罪人たちが涙を流している内に、その世界は生命の楽園と化していた。
『これで、君たちが飢えずに済むね?』
化身から与えられた慈愛に、罪人たちは地に頭を付けて感謝を叫んだ。
駄目で元々。せめてこの冬に一矢報いてから死のうと思っていた者たちに、溢れんばかりの祝福を与えたのだから、こうなるのは必然だっただろう。
『では、対価の話だが……なんでもしてくれると言ったけれど、とりあえずは一人。アタシの力と意志を受け取る依り代となって欲しい。
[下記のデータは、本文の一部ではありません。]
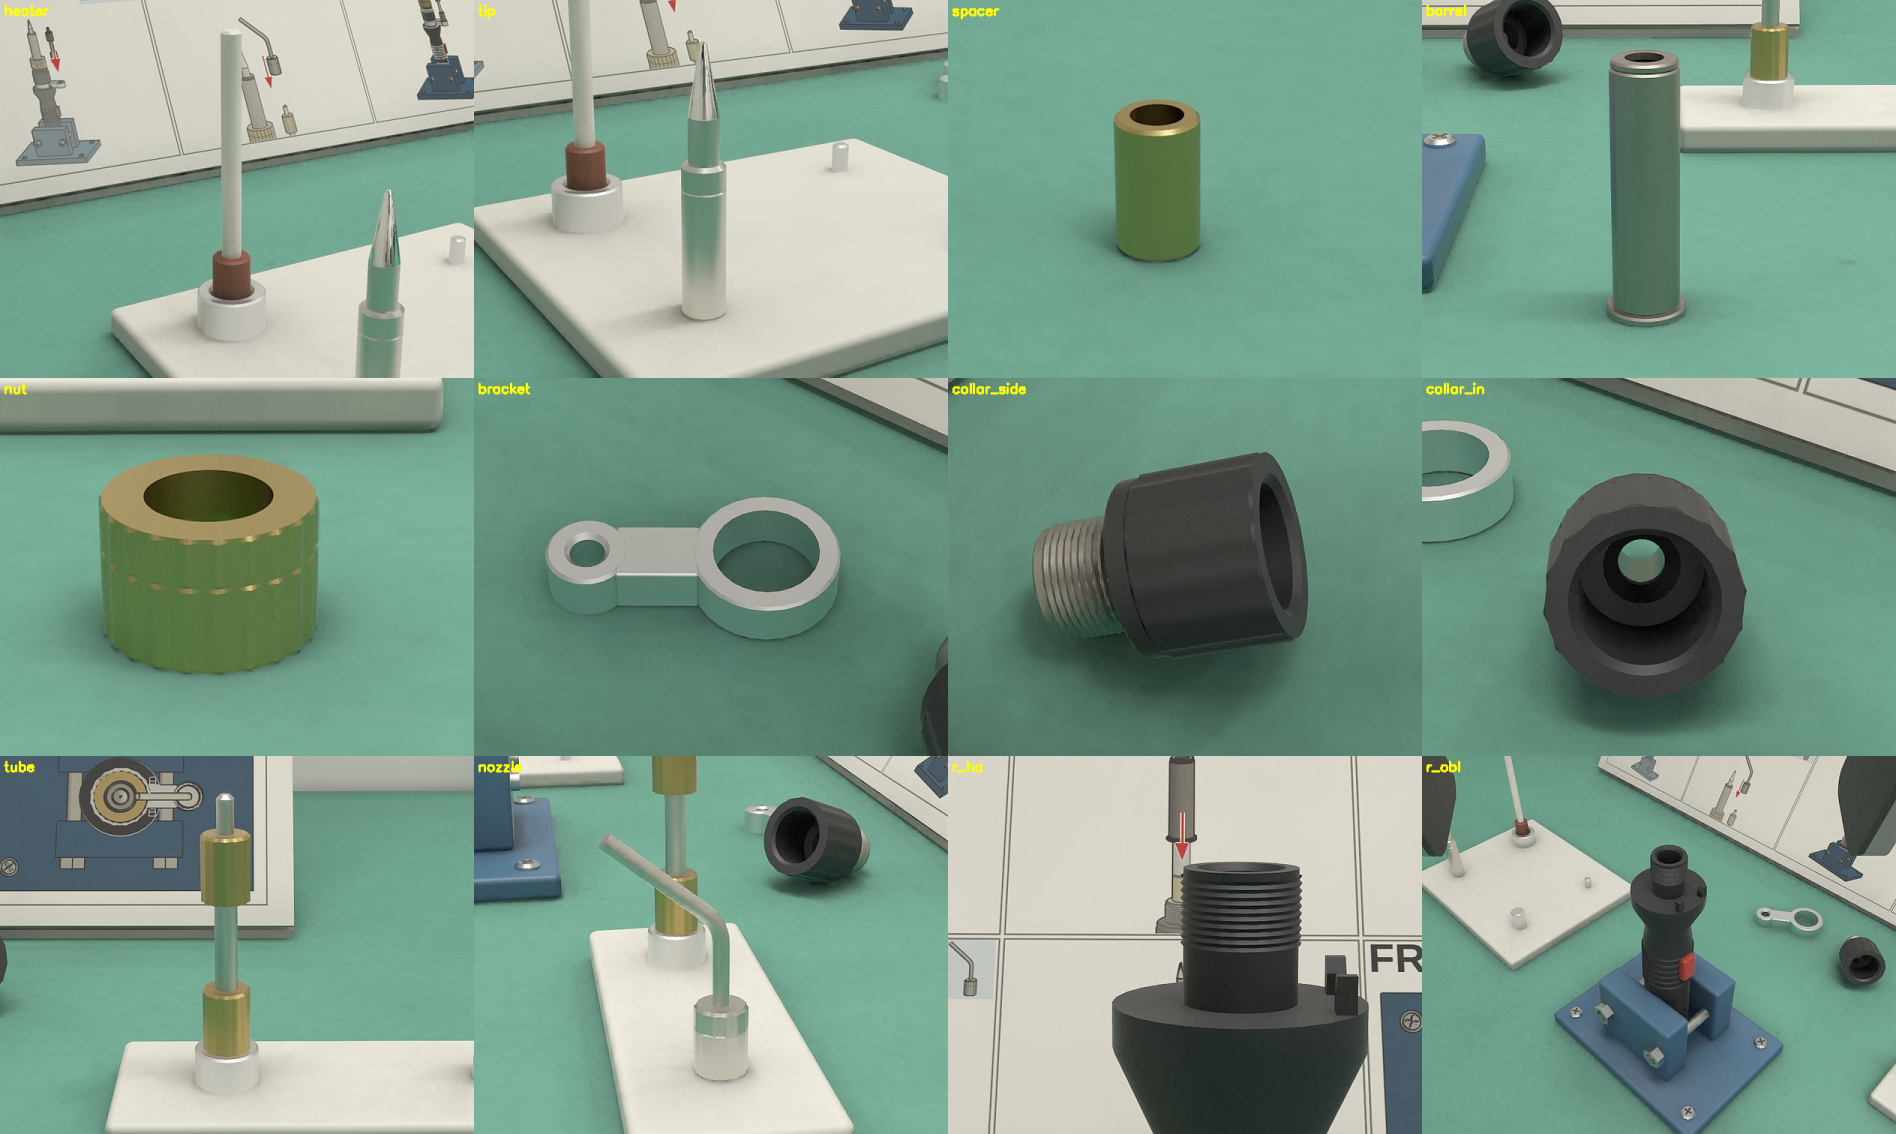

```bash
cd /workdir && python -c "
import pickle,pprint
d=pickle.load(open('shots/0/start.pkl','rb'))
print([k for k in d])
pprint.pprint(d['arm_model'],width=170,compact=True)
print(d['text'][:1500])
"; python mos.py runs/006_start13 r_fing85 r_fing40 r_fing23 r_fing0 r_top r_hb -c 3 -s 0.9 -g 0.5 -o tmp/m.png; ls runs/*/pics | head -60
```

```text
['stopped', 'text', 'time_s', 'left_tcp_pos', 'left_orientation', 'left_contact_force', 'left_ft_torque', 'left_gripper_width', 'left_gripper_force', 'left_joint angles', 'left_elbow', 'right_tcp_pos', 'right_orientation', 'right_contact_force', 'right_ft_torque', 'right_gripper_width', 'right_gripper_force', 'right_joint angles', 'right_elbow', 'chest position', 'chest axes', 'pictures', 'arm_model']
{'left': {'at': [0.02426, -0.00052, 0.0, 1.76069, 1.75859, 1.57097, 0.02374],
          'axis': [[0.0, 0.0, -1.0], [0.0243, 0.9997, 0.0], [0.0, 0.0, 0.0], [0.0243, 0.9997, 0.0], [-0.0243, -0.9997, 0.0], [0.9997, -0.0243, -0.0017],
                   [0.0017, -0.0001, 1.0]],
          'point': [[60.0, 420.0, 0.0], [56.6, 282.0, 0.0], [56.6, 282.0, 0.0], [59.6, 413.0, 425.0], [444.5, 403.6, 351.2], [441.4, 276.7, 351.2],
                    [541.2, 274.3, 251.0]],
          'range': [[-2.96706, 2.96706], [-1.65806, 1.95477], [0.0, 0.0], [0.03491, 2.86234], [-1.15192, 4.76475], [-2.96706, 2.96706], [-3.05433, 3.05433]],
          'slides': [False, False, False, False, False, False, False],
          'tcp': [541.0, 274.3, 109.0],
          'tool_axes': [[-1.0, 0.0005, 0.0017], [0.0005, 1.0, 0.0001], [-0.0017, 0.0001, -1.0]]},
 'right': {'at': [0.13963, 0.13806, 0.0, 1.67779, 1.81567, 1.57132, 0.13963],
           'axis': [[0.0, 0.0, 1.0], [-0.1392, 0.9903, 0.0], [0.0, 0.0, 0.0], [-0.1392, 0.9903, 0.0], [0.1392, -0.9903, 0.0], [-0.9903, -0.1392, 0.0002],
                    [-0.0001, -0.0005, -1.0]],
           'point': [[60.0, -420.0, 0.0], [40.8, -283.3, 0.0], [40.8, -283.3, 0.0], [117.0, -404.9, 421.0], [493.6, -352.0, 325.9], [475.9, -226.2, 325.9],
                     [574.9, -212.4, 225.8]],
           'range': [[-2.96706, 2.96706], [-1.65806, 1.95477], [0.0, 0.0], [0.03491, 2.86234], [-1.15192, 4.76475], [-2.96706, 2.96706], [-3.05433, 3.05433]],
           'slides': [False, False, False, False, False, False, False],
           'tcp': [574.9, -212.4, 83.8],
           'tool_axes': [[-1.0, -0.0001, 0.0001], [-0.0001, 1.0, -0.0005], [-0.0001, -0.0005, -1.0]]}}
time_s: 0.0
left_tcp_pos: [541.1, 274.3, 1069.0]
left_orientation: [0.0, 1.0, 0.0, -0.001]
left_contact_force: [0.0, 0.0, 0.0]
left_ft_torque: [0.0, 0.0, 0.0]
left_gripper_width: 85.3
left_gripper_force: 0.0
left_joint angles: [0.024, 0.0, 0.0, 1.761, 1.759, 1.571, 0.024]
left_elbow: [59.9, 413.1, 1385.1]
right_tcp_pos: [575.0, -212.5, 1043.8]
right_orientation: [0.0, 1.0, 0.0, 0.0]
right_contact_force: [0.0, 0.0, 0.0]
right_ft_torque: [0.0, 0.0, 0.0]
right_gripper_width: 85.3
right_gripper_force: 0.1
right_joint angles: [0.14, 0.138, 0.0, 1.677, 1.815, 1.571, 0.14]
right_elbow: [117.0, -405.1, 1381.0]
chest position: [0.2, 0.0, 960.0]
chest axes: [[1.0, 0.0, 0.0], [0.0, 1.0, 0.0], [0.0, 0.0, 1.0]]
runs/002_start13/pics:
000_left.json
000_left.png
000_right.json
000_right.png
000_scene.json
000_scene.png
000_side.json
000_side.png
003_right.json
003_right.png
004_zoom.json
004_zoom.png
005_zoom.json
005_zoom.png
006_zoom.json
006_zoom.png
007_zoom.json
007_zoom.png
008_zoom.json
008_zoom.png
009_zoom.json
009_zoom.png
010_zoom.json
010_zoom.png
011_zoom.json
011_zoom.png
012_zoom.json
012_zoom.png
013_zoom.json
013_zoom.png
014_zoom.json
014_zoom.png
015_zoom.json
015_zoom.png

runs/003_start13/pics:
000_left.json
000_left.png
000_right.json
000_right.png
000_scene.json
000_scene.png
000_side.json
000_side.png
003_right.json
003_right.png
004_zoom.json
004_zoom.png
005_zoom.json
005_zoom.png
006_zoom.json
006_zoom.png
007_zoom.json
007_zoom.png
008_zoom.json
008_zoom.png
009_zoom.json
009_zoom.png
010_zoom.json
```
ああ、もちろん、依り代になってもその子の自由意志はそれなりに保障しよう』
当然、罪人たちは喜んで依り代となる者を捧げた。
依り代――魔術に秀でた若者自身すら、それを望んでいたという。
そう、問題が起こる、その時までは。
問題が起こり始めたのは、それから十年の月日が流れた後。
「あぎゃっ」
唐突に、罪人たち――既に多くの子孫を作った住人たち、その内の一人が奇声を上げて、焼け死んだのだ。本当に唐突に、何の前触れもなく、蝋燭のように赤い炎に包まれて。
『ああ、その現象ね。アタシが長く一つの世界に留まると、その世界のあらゆるものは燃え始めるんだ。ほら、陽光とはそういう物だろう?』
その異変に関して、化身は何一つ偽らない答えを返した。
依り代の口を介して、今更になってその問題点を住人たちに告げたのである。
この時の住人たちの戸惑い、恐怖は後々まで語り継がれるほどのものだった。だが、それも無理はない。自分たちの味方であるはずの存在が、『ただ存在しているだけで世界を壊す怪物』だと理解してしまったのだから。
『え? 困る? わかった、それじゃあ、君たちを燃えても困らない存在に作り変えてあげよう。なに、気にすることはない、これもサービス――要らないのか、残念だね』
住人たちは、化身が余計なことをしないように何とか宥めると、状況の打開を考え始める。しかし、妙案が出るよりも先に、その事件は起こった。
「安住の地に辿り着いた者たちよ! 今こそ、革新の時だ! 陽光の乙女から新しく肉体を賜り、新人類となろう!」
化身の依り代となった若者の正気が尽きて、化身の願望を叶える存在と成り果てたのだ。
もちろん、依り代が化身の力を全て使えるなんてことはあり得ない。使えたとしても精々、爪の先程度の、化身と比べたら些細な力だ。依り代とはいえ、所詮は人間。化身をその身に宿していたとしても、使える力は限られていた。
問題は、化身にとっての些細な力とは――人間たちの抵抗を焼き払い、無理やりにでも『革新』させていくのには、十分過ぎるほどの力だったということ。
『革新』された人間は、今までの思考を化身に対する忠誠によって塗りつぶされる。だが、代わりにほぼ不死の肉体と、炎を操る力を得るのだ。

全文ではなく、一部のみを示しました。